Tuesday 18:20 GMT
US stocks climbed to record highs and the dollar resumed its upward momentum as a wave of optimism about the prospects for global growth swept through the markets.
French government bonds remained under pressure from political uncertainty ahead of the country’s presidential election. But Greek sovereign debt prices soared as the market priced in signs of progress by the nation’s creditors on resolving bailout tensions.
The positive showing for stock markets came as global purchasing managers’ indices pointed to “continued strong growth in advanced economies in February,” said Nikita Shah at Capital Economics.
“They are consistent with our view that global economic growth is set to pick up a bit this year.”
The standout report came from the eurozone, where the composite PMI rose to its highest level since April 2011.
“While investors have started to price in some political risk — as eurozone [yield] spreads have recently widened to pre-quantitative easing levels — businesses do not indicate similar uncertainty,” said Bert Colijn, senior eurozone economist at ING.
“In fact, strong employment growth, increased inflationary pressures and surging new orders are trumping any geopolitical uncertainty for the moment.”
Citi’s European economics team said the survey pointed to the strongest growth rates since the immediate recovery after the global financial crisis.
But Jonathan Stubbs, equity strategist at Citi, highlighted that net outflows from European equities over the past 12 months had been similar to those seen in 2008 at the height of the global financial crisis.
“There has been a good relationship between confidence in Europe’s economy — PMIs — and equity markets — net flows — over the last few years,” Mr Stubbs said. “This relationship has broken down in the last 12 months.
“This new confidence ‘gap’, we think, can largely be attributed to political risk.”
The energy sector led the way higher on Wall Street as oil prices rose to their highest for more than a week, while some strong results from leading retailers added to the upbeat mood.
The S&P 500 equity index was up 0.4 per cent at 2,359 by midday in New York as participants returned after a three-day break, after earlier hitting an all-time intraday peak of 2,366.24.
Walmart shares were up 3.3 per cent and Home Depot was 0.7 per cent higher.
In Europe, the pan-regional Stoxx 600 rose 0.6 per cent to its highest close since December 2015, while the Xetra Dax in Frankfurt jumped 1.2 per cent to a 22-month high.
The UK’s FTSE 100, however, slipped 0.3 per cent as banking heavyweight HSBC fell 6.5 per cent as its results disappointed.

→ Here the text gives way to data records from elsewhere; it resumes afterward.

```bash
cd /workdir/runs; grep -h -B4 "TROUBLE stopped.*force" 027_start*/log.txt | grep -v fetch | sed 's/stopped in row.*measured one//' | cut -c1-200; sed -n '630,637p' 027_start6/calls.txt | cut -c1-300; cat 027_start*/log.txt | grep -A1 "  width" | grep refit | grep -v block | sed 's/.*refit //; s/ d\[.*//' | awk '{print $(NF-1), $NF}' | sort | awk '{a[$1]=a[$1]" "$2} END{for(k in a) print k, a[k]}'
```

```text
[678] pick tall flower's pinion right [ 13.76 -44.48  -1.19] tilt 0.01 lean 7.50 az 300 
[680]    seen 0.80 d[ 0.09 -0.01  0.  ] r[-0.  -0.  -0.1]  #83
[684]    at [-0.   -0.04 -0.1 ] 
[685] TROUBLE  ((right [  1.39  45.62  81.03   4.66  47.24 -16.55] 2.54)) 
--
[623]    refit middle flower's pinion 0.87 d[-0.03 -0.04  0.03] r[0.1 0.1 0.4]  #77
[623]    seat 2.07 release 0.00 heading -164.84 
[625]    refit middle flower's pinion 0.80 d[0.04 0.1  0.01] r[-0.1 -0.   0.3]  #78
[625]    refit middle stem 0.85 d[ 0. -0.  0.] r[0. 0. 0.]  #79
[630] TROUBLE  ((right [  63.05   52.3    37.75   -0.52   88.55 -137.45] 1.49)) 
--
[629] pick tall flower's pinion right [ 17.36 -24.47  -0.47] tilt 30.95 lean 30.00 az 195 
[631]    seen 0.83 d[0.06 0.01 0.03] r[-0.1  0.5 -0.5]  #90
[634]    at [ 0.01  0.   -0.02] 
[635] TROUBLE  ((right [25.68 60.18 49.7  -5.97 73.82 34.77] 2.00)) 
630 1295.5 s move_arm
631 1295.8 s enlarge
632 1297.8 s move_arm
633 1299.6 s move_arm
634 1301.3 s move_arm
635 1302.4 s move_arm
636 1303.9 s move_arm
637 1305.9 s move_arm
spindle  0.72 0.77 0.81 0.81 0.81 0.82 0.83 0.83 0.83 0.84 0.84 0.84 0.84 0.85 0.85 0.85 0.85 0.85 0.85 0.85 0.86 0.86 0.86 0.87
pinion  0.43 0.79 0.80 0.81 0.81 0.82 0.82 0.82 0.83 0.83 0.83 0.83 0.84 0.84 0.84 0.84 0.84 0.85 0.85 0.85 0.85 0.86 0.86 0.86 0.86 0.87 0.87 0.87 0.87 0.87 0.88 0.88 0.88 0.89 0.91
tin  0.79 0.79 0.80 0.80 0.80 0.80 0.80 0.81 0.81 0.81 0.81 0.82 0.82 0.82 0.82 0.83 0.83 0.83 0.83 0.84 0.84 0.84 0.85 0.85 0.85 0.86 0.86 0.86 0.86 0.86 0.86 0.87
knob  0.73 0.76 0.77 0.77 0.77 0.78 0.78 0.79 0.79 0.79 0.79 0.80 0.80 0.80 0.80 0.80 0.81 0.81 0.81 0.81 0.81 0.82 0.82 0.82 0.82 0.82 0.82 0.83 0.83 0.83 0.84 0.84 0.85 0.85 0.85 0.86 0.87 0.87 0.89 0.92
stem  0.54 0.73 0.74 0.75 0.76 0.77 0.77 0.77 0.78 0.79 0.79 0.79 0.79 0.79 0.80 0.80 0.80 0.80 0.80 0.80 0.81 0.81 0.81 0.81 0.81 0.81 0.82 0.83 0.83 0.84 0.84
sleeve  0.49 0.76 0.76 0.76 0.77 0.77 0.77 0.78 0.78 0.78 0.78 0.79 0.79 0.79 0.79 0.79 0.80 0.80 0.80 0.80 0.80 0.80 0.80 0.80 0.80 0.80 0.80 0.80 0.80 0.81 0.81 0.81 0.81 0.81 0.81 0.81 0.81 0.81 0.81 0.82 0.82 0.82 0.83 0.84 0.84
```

Japan’s Topix rose 0.6 per cent as exporters received a boost from the weaker yen, but Australia’s S&P/ASX 200 eased 0.1 per cent and the soft showing by HSBC also hindered Hong Kong’s Hang Seng, which shed 0.8 per cent.
However, hopes that pension funds were buying the market, and that a number of companies had cancelled share sales, helped push China’s Shanghai Composite up 0.4 per cent to a near three-month high.
The French political worries and uncertainty about Greece kept the euro reined in.
The single currency was down 0.6 per cent against the dollar at $1.0549 and 0.7 per cent lower versus sterling at £0.8457.
The dollar was also up 0.4 per cent against the yen at ¥113.49, with some in the markets pointing to recent comments by Patrick Harker — president of the Federal Reserve Bank of Philadelphia and a voting member of the Fed’s Open Market Committee this year — suggesting that a March US rate rise remained a possibility.
The dollar index, a measure of the currency against a weighted basket of peers, was up 0.4 per cent at 101.37.
The yield on France’s 10-year government bond — which moves inversely to its price — rose 2 basis points to 1.09 per cent, although its spread over the equivalent-duration German Bund yield — flat at 0.30 per cent — remained short of Monday’s 54-month high above 81bp.
The 10-year US Treasury yield reversed an early rise to stand 1bp lower at 2.42 per cent — with some in markets suggesting the turnround was sparked by news that Ms Le Pen had extended her lead in a poll of first round voting intentions.
The Greek two-year yield, meanwhile, plunged 154bp to 8.18 per cent, according to Reuters data, after a meeting of eurozone finance ministers on Monday to discuss Greece’s bailout suggested some progress was being made.
Gold shrugged off the firm dollar as it pulled off an early low of $1,226 an ounce to trade flat at $1,237.
It was a strong session for oil prices, with Brent up 1.4 per cent at a two-week high of $56.99 a barrel amid hopes Opec was sticking to its recently agreed production cuts.